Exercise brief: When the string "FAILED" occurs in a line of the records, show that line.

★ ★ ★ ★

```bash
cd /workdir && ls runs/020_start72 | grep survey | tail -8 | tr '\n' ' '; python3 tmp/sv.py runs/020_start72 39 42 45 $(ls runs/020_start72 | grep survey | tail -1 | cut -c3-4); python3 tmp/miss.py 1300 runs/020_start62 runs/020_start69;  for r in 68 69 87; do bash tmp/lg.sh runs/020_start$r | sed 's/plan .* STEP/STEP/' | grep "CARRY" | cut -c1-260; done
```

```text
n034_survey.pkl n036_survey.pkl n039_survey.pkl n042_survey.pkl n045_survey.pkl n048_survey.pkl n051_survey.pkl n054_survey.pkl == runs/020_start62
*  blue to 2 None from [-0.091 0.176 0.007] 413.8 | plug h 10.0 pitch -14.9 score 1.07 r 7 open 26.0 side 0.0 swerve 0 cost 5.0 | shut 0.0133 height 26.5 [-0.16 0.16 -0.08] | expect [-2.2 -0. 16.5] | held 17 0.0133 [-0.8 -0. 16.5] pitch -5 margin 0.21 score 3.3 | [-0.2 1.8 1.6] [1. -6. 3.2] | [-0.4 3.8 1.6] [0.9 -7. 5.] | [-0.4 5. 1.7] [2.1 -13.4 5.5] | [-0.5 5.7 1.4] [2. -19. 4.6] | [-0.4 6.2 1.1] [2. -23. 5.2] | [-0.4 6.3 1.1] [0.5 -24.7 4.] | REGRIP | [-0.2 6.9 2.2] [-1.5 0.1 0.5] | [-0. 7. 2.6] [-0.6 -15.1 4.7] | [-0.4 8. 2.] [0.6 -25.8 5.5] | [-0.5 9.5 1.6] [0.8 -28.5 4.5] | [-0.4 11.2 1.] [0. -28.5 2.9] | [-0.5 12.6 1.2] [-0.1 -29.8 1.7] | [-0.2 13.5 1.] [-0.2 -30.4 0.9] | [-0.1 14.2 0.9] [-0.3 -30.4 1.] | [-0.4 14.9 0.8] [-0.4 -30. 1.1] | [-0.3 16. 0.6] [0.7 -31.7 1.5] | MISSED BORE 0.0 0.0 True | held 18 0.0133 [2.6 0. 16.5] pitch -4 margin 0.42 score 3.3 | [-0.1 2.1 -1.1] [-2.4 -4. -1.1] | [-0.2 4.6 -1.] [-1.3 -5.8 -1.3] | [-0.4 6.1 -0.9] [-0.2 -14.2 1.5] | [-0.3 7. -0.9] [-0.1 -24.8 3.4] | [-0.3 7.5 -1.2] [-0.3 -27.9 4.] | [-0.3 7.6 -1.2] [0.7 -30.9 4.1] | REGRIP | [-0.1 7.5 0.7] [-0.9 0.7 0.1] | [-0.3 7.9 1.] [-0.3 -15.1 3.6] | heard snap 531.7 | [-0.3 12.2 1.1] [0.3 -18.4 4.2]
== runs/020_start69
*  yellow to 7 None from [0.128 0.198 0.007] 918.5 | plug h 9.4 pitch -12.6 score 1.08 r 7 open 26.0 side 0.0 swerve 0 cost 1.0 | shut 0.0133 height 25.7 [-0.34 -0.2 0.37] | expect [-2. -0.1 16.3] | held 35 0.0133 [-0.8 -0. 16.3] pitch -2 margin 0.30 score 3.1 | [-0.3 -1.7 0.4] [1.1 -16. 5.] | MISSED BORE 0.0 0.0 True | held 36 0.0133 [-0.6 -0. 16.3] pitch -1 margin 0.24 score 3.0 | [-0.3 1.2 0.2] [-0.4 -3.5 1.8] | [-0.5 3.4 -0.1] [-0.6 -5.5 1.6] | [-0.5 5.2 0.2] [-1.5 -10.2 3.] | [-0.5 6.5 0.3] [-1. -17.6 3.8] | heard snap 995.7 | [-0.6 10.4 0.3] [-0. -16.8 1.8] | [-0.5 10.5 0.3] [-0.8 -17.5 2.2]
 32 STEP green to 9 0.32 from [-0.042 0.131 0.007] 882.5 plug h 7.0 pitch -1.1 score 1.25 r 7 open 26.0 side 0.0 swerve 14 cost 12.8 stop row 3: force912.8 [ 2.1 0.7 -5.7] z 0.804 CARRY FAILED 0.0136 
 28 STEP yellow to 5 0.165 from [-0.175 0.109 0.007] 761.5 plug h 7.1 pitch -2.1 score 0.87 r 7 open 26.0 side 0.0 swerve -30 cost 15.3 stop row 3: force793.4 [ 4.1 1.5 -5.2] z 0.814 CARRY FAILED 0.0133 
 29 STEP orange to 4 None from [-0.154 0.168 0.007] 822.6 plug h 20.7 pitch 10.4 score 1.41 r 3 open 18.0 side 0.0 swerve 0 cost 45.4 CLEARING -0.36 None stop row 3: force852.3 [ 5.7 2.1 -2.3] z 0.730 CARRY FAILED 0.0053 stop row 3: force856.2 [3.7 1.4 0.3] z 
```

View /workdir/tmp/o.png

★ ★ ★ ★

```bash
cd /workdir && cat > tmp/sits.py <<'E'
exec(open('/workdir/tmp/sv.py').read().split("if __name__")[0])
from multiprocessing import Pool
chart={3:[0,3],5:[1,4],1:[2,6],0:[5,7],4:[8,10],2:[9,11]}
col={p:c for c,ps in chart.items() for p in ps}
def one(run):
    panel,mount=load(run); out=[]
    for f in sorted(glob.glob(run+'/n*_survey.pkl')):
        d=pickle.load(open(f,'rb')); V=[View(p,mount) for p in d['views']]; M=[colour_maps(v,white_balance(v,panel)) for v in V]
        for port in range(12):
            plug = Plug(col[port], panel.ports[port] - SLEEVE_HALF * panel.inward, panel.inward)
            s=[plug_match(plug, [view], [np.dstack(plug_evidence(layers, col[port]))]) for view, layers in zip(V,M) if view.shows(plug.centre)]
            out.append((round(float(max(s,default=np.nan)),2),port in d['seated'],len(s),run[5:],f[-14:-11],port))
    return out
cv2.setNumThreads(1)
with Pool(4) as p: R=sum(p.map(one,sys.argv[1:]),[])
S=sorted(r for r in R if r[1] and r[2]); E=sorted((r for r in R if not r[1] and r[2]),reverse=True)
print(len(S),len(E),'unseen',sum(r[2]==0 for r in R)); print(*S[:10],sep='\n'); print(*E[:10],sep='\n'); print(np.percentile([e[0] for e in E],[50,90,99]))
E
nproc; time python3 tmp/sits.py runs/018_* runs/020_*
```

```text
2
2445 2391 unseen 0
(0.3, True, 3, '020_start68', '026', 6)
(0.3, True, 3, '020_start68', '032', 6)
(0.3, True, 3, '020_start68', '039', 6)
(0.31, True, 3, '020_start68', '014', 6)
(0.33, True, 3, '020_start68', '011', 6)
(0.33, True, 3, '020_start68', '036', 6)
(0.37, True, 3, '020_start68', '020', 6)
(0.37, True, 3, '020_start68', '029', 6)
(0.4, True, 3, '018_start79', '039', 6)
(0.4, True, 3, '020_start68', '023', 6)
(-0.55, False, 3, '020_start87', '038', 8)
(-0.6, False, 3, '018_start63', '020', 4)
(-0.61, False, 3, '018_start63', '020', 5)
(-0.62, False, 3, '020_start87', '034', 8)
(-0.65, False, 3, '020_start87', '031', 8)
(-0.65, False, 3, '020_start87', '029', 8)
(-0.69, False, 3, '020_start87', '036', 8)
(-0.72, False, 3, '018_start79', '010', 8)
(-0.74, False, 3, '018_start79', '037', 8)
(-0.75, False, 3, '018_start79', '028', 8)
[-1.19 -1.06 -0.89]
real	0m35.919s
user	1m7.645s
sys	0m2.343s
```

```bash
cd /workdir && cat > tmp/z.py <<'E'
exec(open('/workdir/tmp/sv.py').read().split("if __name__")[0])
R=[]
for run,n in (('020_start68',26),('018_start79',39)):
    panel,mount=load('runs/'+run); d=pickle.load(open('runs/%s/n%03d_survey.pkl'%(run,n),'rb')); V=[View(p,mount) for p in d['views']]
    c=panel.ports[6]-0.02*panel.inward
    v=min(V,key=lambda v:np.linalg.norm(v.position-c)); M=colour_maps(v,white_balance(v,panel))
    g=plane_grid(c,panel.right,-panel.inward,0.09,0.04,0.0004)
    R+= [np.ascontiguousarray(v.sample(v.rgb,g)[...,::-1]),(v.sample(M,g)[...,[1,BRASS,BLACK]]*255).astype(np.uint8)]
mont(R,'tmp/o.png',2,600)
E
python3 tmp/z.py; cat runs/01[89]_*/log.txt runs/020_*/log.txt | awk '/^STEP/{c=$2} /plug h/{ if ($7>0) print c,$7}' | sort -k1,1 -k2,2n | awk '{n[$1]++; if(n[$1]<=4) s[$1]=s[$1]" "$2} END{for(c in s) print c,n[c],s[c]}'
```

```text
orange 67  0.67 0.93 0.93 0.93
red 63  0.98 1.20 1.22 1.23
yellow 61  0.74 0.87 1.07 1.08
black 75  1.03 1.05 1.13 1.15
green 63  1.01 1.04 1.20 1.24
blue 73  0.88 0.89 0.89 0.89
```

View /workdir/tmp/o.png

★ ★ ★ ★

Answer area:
 32 STEP green to 9 0.32 from [-0.042 0.131 0.007] 882.5 plug h 7.0 pitch -1.1 score 1.25 r 7 open 26.0 side 0.0 swerve 14 cost 12.8 stop row 3: force912.8 [ 2.1 0.7 -5.7] z 0.804 CARRY FAILED 0.0136 
 28 STEP yellow to 5 0.165 from [-0.175 0.109 0.007] 761.5 plug h 7.1 pitch -2.1 score 0.87 r 7 open 26.0 side 0.0 swerve -30 cost 15.3 stop row 3: force793.4 [ 4.1 1.5 -5.2] z 0.814 CARRY FAILED 0.0133 
 29 STEP orange to 4 None from [-0.154 0.168 0.007] 822.6 plug h 20.7 pitch 10.4 score 1.41 r 3 open 18.0 side 0.0 swerve 0 cost 45.4 CLEARING -0.36 None stop row 3: force852.3 [ 5.7 2.1 -2.3] z 0.730 CARRY FAILED 0.0053 stop row 3: force856.2 [3.7 1.4 0.3] z 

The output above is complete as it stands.